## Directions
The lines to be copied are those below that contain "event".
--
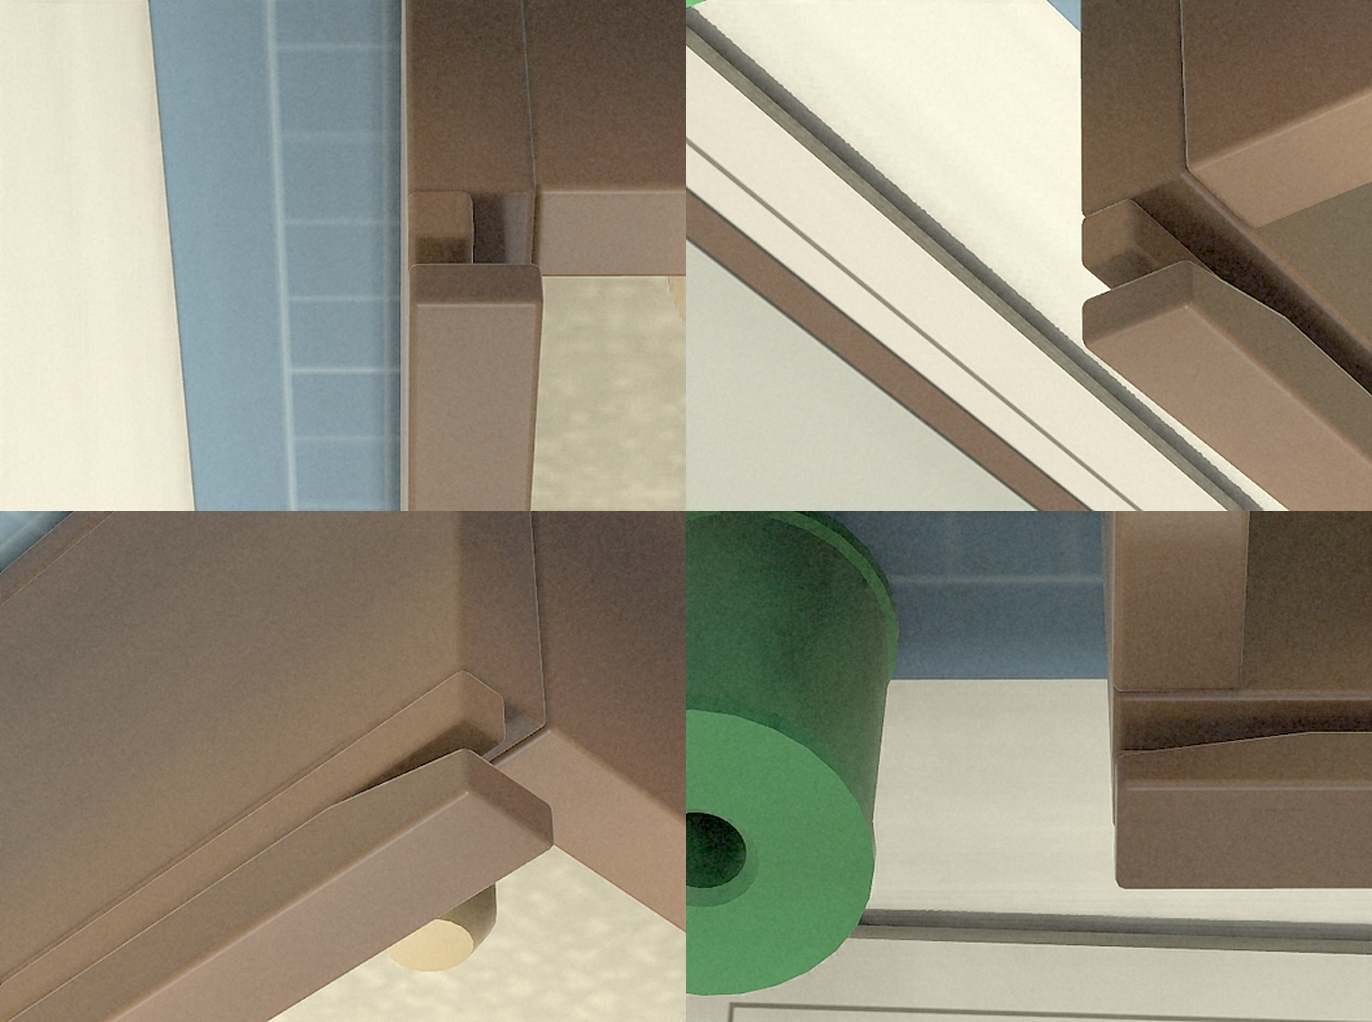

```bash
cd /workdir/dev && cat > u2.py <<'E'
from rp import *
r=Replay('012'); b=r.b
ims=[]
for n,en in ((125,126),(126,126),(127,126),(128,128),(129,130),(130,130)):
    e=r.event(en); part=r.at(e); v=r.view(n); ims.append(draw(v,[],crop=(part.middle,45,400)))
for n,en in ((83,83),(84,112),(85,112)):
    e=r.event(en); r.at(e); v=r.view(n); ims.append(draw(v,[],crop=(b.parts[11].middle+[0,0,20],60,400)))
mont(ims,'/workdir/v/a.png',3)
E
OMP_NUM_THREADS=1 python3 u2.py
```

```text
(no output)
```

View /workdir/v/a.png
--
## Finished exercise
    e=r.event(en); part=r.at(e); v=r.view(n); ims.append(draw(v,[],crop=(part.middle,45,400)))
    e=r.event(en); r.at(e); v=r.view(n); ims.append(draw(v,[],crop=(b.parts[11].middle+[0,0,20],60,400)))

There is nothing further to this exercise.